Another thing would be the digestive upset that you can get from drinking too much. Considering the number of formulas in a lot of protein drinks, if you drink too much of it in a small amount of time or drink a lot throughout the day, you would definitely get an upset stomach. According to Healthline.
“Several ingredients in pre-workout formulas may cause digestive upset. These include sodium bicarbonate, magnesium, creatine, and caffeine. Sodium bicarbonate may cause problems when consumed at 91–227 mg per pound of body weight (200–500 mg per kg). However, most pre-workout supplements do not contain this much. Magnesium, on the other hand, may have laxative effects — especially in the form of magnesium citrate. Thus, taking too much may cause diarrhea.”
But, in retrospect, Pre-workout drinks are not that harmful if you take them in moderation. If you do drink too much, then prepare for a nice close “encounter” with the bathroom all night and possibly for tomorrow.
Another major pre-workout effect would be the creatine that is in it. Creatine is a workout supplement that helps you grow muscles a lot faster and you can start seeing results more consistently, but it does have one downside which is the water retention that creatine causes. According to PMC.
“Creatine monohydrate is the most effective ergogenic nutritional supplement currently available to athletes in terms of increasing high-intensity exercise capacity and lean body mass during training.
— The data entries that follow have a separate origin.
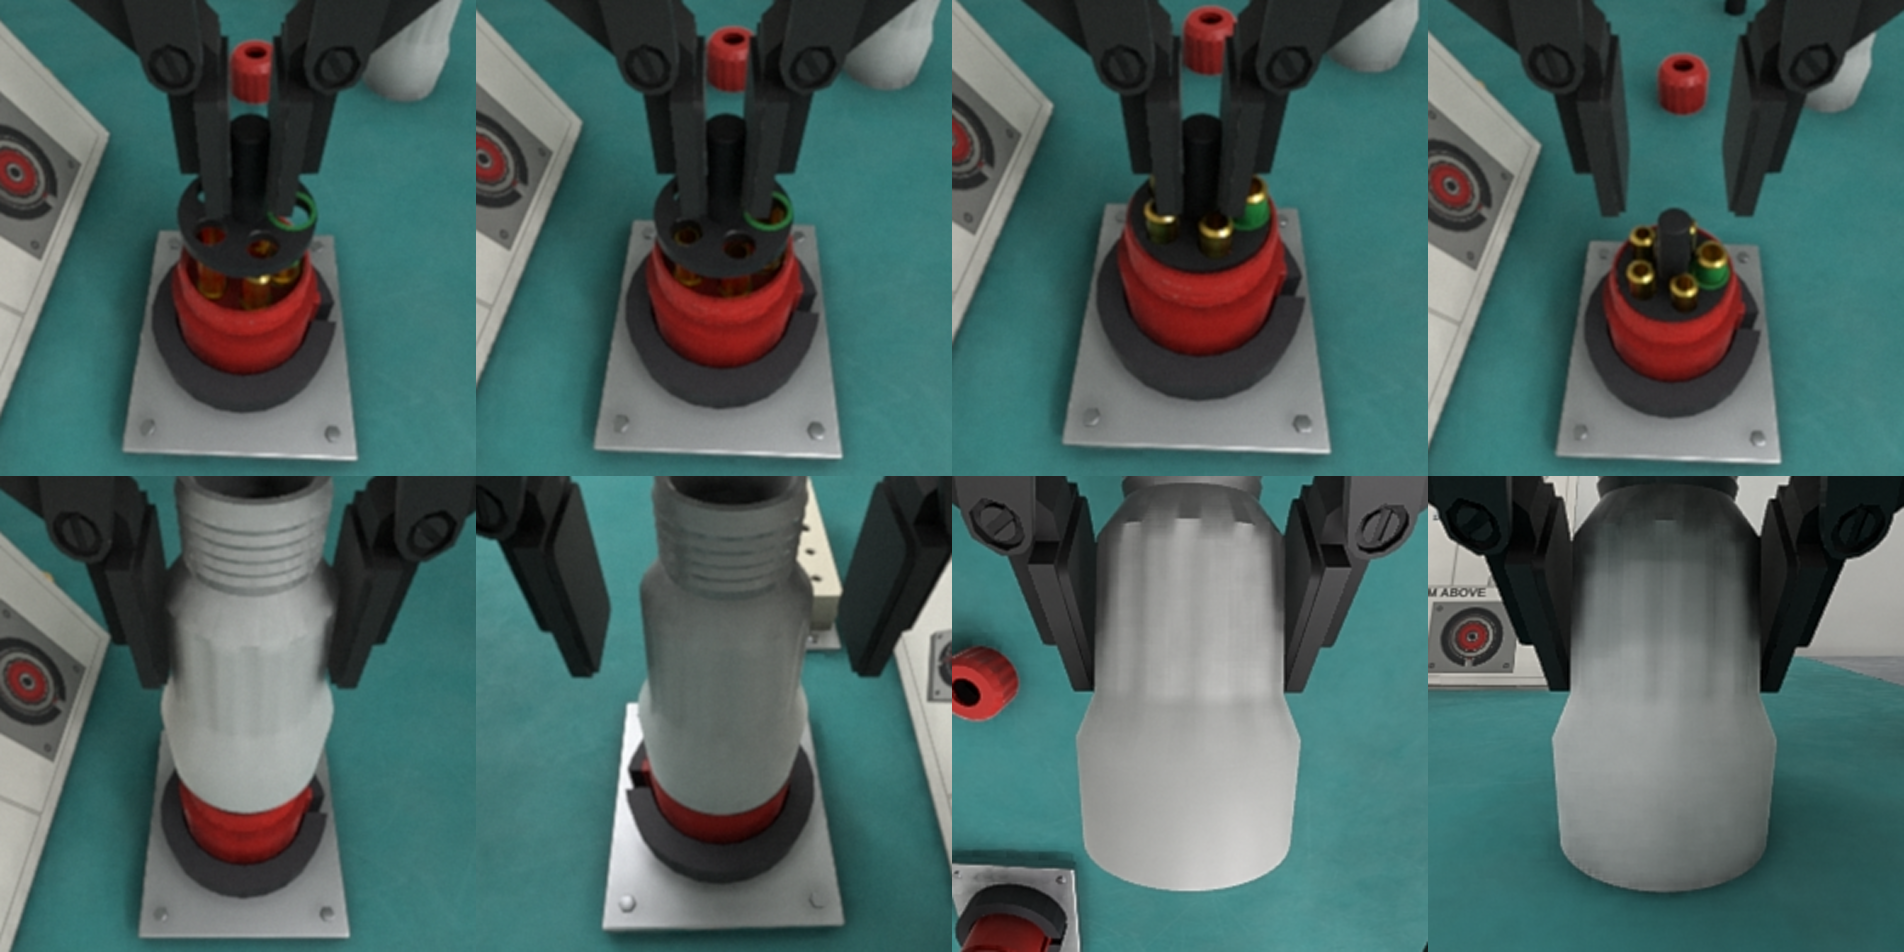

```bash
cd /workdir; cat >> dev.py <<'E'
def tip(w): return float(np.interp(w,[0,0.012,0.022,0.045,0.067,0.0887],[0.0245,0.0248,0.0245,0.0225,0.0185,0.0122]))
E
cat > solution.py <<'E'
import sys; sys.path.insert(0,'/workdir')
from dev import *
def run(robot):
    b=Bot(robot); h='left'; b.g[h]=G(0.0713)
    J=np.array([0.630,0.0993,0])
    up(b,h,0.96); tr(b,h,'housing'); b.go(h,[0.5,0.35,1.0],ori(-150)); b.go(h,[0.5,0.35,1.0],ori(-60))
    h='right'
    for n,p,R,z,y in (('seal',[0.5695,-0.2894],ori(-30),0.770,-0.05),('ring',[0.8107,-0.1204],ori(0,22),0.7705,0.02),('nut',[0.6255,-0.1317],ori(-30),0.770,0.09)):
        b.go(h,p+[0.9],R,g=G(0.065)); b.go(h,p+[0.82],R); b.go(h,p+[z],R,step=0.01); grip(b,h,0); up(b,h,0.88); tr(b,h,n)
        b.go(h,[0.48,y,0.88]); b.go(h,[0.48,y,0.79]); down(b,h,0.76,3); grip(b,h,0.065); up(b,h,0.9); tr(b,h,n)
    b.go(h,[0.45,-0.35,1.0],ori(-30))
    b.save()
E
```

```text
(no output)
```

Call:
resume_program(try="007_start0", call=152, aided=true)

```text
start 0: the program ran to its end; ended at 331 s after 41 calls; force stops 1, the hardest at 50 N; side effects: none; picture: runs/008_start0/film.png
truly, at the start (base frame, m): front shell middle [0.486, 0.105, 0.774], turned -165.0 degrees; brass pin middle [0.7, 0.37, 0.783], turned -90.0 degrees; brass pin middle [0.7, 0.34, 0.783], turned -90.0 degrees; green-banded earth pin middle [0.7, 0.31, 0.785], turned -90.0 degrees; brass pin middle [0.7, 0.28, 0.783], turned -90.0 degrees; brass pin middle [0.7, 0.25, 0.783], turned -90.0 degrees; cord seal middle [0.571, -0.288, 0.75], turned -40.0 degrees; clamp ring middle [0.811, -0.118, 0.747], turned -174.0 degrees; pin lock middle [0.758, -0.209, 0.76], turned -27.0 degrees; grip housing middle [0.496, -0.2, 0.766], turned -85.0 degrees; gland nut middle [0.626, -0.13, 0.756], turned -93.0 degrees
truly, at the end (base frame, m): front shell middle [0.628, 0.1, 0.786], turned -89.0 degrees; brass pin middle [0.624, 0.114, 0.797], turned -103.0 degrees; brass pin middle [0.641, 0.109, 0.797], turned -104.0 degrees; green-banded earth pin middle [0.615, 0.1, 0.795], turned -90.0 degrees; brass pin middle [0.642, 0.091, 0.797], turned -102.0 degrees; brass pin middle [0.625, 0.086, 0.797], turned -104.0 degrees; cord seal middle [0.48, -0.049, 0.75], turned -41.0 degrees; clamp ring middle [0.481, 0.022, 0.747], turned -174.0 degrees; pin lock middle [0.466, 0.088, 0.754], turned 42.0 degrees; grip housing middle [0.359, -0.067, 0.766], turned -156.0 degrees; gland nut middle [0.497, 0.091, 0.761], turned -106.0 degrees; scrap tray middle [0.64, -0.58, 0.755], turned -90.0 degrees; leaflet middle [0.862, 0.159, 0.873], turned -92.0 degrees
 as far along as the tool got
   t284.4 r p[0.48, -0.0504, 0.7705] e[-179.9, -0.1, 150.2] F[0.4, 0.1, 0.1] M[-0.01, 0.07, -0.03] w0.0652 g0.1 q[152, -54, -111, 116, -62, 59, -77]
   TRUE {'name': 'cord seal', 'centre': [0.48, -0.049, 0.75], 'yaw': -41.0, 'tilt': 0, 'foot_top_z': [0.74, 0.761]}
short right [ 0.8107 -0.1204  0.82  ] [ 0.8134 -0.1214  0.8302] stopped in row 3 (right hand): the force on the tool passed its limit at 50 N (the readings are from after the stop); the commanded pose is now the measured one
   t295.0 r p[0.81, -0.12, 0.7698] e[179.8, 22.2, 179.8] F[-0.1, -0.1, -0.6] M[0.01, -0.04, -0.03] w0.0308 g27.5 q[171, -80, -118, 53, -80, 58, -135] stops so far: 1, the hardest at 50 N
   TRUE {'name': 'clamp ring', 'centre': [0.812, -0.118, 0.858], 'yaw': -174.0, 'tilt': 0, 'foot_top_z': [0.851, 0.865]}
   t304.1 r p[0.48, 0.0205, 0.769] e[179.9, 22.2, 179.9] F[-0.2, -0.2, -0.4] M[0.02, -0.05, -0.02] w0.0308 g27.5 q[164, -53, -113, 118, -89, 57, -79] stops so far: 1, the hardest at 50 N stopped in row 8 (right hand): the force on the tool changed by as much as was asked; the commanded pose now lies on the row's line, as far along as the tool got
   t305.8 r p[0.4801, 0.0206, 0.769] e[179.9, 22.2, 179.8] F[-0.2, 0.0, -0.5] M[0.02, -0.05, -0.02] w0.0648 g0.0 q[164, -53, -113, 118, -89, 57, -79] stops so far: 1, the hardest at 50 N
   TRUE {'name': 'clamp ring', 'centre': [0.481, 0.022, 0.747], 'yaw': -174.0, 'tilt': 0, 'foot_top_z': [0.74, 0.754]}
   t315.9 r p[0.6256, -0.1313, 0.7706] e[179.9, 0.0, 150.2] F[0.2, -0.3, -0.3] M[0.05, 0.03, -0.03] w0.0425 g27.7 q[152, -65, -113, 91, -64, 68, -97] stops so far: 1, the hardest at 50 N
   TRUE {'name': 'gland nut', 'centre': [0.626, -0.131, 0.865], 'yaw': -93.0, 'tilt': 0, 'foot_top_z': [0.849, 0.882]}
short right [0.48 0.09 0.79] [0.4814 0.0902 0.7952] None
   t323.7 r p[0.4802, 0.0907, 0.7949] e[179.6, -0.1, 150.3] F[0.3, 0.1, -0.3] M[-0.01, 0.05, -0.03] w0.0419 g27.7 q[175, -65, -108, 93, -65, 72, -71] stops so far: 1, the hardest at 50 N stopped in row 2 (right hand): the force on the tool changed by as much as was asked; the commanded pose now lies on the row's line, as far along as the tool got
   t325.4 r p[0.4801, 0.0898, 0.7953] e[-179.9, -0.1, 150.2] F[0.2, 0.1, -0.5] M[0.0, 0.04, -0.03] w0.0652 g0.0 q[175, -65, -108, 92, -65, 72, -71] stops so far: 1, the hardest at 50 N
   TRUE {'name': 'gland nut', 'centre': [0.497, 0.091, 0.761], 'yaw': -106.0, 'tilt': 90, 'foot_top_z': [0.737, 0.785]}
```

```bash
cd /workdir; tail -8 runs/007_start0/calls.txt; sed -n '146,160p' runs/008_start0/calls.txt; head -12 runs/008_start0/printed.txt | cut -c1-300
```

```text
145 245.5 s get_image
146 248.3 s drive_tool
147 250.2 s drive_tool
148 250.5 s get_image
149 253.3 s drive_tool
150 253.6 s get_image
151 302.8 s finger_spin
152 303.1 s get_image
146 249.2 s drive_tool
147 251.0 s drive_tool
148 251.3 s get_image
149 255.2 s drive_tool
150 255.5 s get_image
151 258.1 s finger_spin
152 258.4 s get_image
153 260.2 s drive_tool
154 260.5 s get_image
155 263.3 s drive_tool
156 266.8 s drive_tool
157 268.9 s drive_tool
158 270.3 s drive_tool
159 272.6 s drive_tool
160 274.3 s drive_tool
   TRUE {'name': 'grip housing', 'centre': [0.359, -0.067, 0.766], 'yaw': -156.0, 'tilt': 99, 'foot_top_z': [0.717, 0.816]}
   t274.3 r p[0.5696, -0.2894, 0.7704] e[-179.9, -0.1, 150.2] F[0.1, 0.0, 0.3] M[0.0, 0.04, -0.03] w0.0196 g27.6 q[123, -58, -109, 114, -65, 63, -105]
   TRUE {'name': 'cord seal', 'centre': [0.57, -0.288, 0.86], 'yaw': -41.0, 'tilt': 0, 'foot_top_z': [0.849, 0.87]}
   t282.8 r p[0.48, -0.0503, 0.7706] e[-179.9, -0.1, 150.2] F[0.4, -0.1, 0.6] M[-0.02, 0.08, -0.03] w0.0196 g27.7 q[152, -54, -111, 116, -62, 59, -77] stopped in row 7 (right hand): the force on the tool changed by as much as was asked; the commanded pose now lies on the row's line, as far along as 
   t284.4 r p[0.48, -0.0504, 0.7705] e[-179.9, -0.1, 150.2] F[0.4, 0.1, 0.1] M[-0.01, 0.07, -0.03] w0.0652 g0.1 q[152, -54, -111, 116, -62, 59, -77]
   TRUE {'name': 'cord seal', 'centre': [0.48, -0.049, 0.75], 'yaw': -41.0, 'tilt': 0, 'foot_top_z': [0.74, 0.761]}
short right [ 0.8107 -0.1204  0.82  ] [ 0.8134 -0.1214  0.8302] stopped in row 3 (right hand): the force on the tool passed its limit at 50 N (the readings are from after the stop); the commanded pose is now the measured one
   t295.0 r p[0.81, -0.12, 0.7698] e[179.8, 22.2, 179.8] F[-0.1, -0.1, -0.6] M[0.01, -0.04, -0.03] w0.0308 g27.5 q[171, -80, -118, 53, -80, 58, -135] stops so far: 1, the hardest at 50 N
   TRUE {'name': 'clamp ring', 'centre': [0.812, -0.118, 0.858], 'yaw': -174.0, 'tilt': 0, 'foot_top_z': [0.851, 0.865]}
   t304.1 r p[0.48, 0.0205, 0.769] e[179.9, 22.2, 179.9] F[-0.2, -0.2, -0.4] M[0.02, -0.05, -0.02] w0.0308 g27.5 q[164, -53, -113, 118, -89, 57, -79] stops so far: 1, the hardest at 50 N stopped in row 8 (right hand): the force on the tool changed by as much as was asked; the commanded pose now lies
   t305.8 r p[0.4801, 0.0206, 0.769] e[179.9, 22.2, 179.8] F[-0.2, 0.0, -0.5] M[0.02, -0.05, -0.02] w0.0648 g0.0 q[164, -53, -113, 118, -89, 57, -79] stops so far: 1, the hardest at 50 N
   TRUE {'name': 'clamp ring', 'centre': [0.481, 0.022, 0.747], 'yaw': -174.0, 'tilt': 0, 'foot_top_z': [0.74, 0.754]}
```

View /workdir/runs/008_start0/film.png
Although creatine has recently been accepted as a safe and useful ergogenic aid, several myths have been purported about creatine supplementation which includes: Creatine supplementation causes cramping, dehydration, and/or altered electrolyte status.”
Overall, Creatine is not as bad as consuming caffeine, but constantly consuming Creatine could cause unknown effects in the distant future, since not many people really care about researching Creatine which leads to unknown and potential unhealthiness. Creatine in general is relatively harmless to your body so using it would not cause too much damage to your body, but moderation is still key to keeping a healthy body.
Pre-workout drinks are not entirely bad they do have their cons, but it is outweighed by their pros. Pre-workout has been shown to help out in muscle growth, gaining healthy weight, and generally able get you into shape. But, moderation is always key with these things, since drinking too many pre-workout drinks could cause uneasiness and might generally harm you in the long run. Teens should be allowed to use pre-workout drinks since it appears that it does not do any harm to them, but as I stated before, taking them in moderation will greatly help teens and even adults to improve their workout regiment. Thank you for reading the article.